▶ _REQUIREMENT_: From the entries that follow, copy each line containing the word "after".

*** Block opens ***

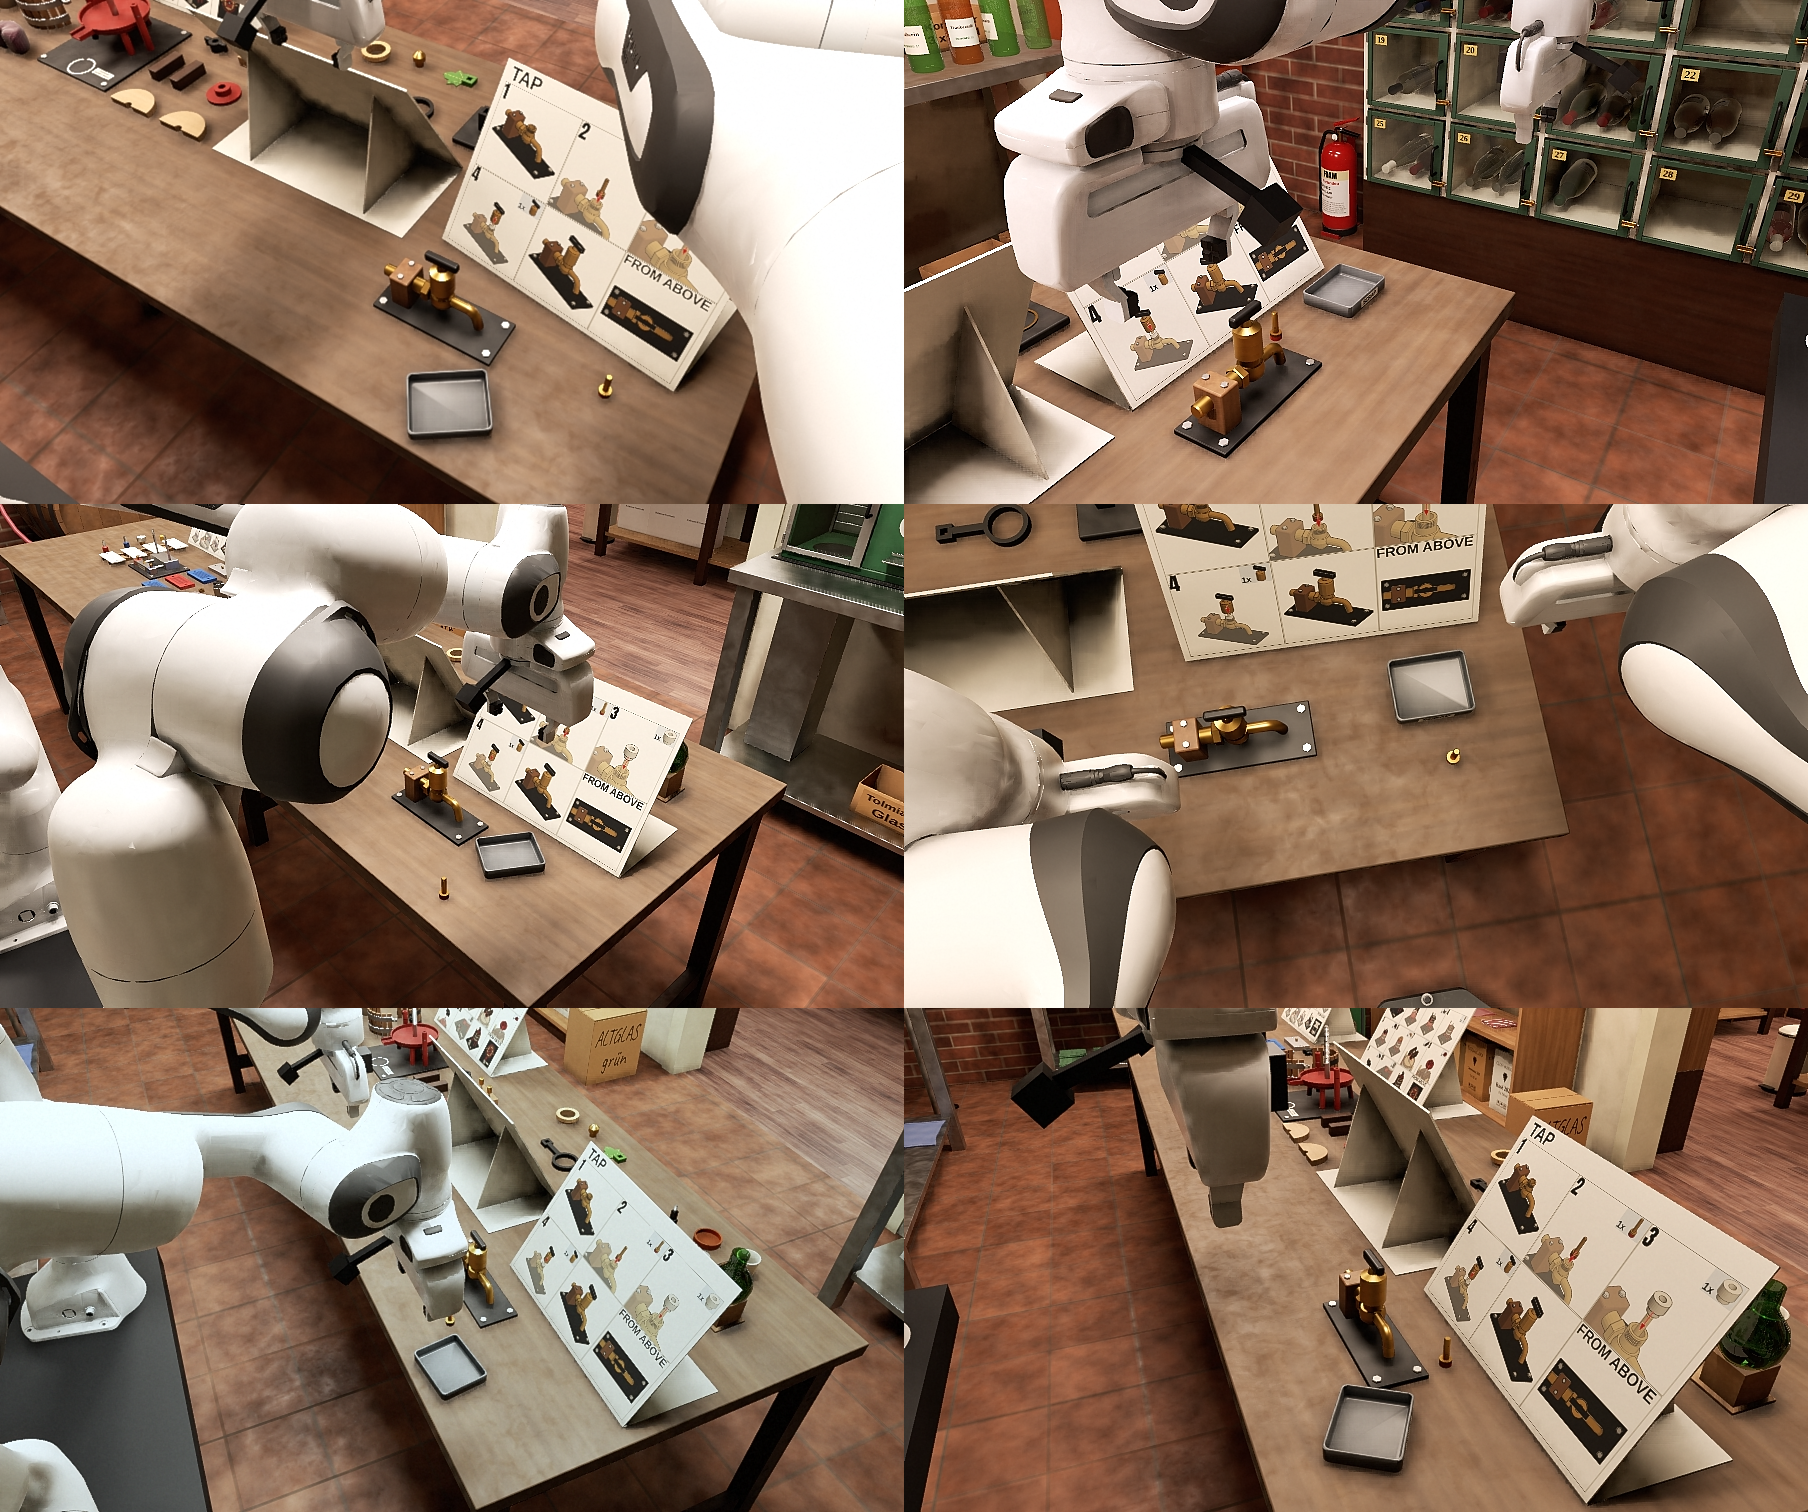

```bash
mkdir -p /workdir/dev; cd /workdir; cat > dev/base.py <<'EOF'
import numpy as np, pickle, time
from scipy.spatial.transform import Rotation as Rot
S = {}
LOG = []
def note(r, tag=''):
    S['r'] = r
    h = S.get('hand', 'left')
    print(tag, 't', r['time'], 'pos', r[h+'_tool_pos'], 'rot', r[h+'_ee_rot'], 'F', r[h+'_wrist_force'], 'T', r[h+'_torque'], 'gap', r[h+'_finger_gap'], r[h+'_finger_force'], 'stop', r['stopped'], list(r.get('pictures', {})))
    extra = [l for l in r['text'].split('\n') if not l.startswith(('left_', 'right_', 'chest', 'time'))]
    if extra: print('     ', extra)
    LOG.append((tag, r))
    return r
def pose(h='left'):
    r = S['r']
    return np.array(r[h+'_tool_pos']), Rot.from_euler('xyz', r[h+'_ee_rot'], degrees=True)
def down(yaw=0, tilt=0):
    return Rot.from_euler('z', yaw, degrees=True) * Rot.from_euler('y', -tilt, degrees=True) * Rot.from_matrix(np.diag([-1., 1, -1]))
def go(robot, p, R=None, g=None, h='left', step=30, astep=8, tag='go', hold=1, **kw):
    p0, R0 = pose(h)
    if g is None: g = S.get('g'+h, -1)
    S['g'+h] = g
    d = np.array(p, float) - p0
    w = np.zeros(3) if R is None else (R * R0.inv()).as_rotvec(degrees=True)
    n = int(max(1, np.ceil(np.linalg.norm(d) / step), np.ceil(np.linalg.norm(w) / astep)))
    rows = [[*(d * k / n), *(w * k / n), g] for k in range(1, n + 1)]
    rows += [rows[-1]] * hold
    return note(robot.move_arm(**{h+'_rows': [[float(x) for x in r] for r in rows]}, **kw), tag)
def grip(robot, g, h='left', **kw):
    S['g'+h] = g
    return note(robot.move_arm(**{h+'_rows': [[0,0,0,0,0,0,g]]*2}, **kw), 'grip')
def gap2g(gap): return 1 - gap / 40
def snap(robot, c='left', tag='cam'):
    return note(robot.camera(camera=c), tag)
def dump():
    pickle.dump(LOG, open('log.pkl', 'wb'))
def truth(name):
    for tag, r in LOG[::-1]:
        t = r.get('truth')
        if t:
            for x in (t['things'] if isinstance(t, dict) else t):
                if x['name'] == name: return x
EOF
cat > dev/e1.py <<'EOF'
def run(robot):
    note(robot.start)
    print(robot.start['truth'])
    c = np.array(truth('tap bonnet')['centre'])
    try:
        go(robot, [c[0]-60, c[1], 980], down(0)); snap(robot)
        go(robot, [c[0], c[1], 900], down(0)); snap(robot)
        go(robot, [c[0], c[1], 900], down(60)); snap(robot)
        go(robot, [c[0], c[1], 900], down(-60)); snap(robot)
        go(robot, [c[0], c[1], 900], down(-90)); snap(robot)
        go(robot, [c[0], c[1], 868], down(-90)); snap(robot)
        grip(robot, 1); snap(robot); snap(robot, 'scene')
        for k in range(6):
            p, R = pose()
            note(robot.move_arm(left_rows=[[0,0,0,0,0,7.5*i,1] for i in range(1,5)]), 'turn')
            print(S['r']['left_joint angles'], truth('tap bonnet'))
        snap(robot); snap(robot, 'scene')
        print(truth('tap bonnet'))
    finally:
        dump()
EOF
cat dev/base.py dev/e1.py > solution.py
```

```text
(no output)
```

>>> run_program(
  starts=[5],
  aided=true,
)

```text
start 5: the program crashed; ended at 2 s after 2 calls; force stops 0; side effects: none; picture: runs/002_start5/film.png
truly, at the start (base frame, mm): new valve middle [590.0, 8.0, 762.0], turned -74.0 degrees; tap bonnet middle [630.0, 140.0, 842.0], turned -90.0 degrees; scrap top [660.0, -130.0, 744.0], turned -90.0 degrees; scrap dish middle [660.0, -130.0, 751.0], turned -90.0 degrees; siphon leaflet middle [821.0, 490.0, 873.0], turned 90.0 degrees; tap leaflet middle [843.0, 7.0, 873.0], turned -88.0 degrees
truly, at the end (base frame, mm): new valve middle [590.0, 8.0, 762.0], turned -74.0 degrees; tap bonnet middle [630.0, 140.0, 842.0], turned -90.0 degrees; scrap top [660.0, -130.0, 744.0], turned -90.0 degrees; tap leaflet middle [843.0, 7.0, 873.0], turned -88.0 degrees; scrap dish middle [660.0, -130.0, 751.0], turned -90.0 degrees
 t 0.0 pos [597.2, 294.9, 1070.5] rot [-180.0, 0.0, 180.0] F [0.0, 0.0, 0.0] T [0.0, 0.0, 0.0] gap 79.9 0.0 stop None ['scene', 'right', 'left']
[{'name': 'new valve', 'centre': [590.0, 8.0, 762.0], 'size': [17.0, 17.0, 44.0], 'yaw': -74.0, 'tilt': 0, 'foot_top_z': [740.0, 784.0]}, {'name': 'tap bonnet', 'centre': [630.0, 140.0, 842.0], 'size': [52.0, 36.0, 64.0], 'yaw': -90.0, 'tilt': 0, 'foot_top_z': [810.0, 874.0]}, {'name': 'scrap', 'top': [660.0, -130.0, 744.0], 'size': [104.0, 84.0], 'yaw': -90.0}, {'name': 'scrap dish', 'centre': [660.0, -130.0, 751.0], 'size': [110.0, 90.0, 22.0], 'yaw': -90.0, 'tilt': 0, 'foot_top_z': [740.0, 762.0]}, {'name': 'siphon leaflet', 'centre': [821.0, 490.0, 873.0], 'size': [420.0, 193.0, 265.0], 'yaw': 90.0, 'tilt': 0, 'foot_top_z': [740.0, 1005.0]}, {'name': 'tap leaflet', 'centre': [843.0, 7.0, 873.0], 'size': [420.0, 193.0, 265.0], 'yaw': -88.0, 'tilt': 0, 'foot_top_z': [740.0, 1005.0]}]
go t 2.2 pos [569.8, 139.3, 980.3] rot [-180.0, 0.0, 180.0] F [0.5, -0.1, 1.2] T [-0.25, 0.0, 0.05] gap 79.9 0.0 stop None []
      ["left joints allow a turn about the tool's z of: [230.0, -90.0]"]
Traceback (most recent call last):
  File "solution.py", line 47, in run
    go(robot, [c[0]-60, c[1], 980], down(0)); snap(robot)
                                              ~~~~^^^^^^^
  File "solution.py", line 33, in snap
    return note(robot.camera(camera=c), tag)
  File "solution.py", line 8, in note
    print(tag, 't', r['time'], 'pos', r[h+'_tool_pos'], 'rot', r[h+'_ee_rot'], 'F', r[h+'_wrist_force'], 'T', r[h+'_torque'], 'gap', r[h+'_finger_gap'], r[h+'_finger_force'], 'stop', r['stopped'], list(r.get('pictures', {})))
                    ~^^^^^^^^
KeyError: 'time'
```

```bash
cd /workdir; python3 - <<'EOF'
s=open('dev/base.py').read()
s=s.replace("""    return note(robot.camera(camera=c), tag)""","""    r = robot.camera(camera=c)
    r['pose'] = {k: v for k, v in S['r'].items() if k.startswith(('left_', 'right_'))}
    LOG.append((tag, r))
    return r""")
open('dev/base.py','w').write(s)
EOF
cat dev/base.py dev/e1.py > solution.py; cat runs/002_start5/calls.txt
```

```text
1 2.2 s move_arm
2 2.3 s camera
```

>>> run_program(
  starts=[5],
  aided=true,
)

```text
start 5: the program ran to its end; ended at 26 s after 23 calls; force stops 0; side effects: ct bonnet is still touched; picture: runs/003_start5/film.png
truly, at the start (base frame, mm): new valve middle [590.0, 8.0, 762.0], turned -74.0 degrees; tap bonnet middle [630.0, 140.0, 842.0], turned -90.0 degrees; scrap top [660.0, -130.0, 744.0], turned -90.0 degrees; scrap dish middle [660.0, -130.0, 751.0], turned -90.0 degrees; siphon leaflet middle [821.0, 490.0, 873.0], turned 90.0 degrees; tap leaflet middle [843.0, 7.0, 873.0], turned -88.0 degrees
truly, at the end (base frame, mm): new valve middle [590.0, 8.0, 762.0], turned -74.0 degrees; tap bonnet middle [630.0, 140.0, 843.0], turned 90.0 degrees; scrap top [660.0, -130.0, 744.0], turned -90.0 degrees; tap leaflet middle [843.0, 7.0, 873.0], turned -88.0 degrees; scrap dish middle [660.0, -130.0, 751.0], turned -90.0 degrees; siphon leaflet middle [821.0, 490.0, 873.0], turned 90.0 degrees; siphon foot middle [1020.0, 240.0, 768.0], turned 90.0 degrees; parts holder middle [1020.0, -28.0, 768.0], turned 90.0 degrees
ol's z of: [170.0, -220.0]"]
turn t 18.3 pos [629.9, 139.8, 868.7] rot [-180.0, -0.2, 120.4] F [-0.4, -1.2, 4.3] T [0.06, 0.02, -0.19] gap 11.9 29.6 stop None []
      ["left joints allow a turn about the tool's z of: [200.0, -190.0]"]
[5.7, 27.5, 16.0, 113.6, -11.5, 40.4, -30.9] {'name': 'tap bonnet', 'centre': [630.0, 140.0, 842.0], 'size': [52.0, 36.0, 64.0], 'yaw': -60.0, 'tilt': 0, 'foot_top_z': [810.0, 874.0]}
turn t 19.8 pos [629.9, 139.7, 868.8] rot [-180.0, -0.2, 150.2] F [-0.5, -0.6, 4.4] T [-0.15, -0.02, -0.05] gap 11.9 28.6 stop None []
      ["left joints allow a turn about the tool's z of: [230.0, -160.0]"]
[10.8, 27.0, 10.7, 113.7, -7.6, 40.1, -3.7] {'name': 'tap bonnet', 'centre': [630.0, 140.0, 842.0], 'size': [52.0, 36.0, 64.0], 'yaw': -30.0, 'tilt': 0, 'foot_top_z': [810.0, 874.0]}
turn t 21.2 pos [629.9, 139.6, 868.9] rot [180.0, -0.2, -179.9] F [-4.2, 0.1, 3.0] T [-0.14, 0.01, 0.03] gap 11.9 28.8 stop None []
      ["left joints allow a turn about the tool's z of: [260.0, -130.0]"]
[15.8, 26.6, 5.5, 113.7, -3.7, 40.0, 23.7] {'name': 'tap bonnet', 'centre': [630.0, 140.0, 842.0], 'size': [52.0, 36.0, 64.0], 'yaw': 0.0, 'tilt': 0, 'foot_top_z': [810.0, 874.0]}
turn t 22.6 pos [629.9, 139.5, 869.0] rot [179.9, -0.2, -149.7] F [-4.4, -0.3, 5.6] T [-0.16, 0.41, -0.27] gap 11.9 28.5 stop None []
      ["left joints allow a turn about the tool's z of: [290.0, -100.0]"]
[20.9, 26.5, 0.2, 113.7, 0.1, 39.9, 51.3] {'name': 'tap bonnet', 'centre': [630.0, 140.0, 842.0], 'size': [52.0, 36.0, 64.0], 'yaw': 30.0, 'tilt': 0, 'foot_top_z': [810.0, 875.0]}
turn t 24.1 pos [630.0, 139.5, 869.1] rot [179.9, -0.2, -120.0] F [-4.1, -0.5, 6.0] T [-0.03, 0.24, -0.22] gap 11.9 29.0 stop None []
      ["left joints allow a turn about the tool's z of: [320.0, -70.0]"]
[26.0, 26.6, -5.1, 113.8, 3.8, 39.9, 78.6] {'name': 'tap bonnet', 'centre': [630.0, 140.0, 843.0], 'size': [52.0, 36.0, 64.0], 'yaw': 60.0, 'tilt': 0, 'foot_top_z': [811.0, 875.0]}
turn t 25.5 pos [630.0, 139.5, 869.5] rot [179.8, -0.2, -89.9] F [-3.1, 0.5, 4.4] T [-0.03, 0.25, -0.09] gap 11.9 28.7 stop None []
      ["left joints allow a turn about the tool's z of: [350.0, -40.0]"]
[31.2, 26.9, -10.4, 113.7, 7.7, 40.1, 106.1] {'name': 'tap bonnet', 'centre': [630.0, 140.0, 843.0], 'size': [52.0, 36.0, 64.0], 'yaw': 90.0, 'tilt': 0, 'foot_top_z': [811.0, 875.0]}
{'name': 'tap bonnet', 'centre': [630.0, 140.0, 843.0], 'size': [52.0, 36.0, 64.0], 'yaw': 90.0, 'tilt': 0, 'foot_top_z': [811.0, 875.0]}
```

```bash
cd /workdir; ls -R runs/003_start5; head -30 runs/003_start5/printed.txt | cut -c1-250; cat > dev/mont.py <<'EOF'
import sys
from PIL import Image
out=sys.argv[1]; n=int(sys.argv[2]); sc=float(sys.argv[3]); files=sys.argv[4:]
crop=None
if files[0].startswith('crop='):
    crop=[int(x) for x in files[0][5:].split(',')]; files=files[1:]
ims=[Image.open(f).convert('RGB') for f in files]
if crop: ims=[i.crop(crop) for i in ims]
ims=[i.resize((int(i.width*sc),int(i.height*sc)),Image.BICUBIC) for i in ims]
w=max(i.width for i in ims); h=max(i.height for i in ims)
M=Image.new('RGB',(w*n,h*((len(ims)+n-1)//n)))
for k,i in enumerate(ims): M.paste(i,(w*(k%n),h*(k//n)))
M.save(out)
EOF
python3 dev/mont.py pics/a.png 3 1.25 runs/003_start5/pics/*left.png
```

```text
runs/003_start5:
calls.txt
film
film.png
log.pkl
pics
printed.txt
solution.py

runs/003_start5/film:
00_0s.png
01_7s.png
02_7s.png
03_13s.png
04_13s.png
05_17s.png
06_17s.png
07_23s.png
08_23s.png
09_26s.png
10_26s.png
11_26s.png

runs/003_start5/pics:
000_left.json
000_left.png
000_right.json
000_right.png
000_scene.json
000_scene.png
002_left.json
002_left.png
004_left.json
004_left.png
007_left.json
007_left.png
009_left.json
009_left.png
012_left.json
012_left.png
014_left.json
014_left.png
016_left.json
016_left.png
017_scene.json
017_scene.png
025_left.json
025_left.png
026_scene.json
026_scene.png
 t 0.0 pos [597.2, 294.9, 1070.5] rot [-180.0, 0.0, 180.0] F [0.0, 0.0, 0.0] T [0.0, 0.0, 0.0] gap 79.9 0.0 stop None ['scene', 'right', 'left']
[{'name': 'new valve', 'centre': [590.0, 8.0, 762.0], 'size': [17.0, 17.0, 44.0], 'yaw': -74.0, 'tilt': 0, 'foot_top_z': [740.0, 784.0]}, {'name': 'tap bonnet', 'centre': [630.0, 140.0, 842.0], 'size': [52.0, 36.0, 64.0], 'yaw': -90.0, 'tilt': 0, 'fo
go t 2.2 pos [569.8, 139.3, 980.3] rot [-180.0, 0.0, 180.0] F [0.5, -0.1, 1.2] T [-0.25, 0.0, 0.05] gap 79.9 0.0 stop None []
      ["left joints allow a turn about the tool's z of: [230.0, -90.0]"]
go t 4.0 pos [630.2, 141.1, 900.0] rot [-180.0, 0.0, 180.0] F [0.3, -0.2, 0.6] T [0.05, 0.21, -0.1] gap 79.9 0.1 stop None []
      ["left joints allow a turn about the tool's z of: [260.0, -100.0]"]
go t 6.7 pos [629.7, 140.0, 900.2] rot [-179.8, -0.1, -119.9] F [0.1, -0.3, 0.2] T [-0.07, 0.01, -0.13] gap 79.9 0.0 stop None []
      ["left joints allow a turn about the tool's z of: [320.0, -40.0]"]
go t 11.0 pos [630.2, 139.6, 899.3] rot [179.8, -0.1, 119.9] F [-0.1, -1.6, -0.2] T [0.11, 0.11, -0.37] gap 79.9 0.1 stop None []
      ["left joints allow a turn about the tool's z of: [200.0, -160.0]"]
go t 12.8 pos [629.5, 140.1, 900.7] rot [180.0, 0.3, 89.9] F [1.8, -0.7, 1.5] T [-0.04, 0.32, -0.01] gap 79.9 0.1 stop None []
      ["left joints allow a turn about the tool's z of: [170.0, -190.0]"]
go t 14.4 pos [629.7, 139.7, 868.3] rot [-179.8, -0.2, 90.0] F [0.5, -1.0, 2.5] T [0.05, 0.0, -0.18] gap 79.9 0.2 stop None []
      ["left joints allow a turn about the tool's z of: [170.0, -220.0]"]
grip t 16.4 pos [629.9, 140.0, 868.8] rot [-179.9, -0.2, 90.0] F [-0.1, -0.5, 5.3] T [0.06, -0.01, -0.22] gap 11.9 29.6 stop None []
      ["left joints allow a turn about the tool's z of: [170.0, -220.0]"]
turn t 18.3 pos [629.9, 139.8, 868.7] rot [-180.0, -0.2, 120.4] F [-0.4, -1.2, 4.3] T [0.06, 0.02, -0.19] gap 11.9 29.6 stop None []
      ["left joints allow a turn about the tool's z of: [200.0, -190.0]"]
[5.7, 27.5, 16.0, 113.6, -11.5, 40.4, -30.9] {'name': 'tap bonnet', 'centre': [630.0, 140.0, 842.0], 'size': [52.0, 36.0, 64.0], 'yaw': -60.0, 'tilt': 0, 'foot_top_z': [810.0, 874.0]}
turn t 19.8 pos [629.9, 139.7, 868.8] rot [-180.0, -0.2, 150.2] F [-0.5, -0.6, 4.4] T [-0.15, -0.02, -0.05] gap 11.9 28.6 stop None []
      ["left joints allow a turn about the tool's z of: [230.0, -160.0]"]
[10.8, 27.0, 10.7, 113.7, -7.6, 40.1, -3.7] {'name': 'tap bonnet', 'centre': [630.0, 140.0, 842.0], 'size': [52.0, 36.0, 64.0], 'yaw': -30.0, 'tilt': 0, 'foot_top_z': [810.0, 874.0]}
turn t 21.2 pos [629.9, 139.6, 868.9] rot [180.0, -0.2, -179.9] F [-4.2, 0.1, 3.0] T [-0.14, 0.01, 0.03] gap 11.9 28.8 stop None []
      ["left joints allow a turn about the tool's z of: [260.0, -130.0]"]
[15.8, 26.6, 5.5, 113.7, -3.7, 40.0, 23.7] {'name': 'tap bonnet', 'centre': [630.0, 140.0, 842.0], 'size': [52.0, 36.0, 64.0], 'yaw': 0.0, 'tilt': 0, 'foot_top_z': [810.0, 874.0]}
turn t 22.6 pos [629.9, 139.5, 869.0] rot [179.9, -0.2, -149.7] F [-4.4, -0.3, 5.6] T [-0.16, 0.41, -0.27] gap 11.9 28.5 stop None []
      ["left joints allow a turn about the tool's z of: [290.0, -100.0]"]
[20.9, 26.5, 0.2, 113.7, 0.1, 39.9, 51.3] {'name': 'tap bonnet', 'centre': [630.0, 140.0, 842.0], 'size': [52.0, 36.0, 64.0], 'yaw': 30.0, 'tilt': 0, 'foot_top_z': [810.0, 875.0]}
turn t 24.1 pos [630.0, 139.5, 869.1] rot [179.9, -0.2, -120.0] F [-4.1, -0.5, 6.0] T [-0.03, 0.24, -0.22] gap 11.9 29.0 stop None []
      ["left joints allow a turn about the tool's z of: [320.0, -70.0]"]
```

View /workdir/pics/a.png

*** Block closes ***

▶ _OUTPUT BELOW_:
start 5: the program crashed; ended at 2 s after 2 calls; force stops 0; side effects: none; picture: runs/002_start5/film.png
start 5: the program ran to its end; ended at 26 s after 23 calls; force stops 0; side effects: ct bonnet is still touched; picture: runs/003_start5/film.png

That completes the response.